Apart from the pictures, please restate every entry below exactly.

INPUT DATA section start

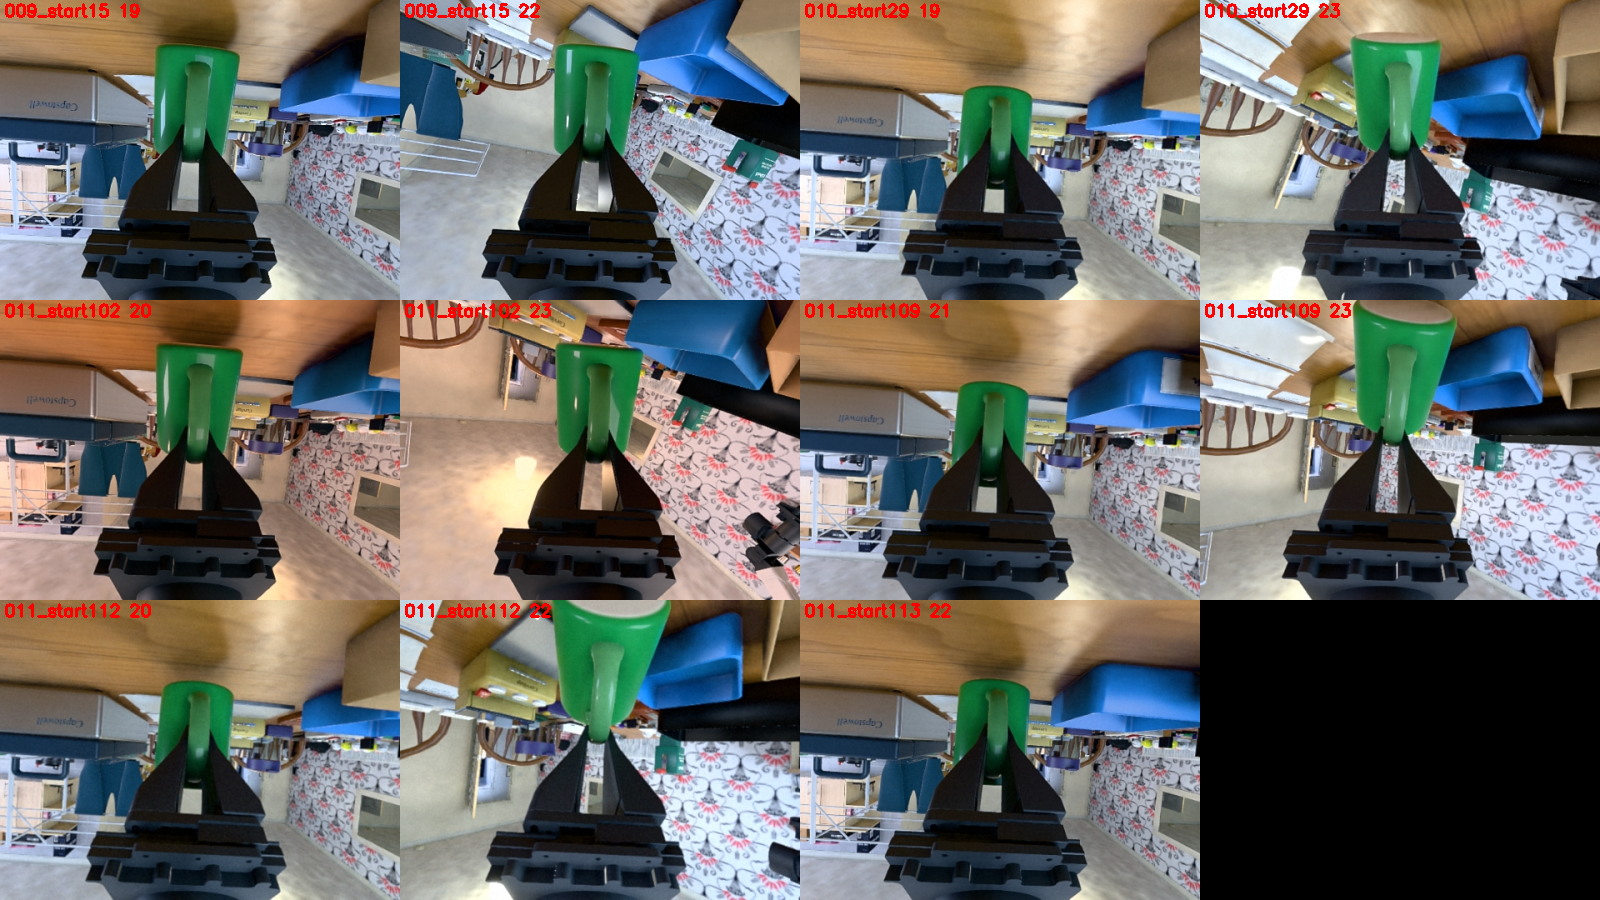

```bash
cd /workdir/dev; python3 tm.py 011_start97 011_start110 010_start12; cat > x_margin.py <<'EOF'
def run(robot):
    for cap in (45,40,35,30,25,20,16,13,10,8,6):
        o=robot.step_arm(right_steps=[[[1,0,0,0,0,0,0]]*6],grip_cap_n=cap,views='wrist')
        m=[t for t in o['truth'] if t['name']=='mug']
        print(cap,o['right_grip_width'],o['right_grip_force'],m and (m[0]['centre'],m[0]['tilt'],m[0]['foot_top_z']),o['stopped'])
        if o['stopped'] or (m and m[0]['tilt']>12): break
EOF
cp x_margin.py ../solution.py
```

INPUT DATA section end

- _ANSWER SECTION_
```bash
cd /workdir/dev; python3 tm.py 011_start97 011_start110 010_start12; cat > x_margin.py <<'EOF'
def run(robot):
    for cap in (45,40,35,30,25,20,16,13,10,8,6):
        o=robot.step_arm(right_steps=[[[1,0,0,0,0,0,0]]*6],grip_cap_n=cap,views='wrist')
        m=[t for t in o['truth'] if t['name']=='mug']
        print(cap,o['right_grip_width'],o['right_grip_force'],m and (m[0]['centre'],m[0]['tilt'],m[0]['foot_top_z']),o['stopped'])
        if o['stopped'] or (m and m[0]['tilt']>12): break
EOF
cp x_margin.py ../solution.py
```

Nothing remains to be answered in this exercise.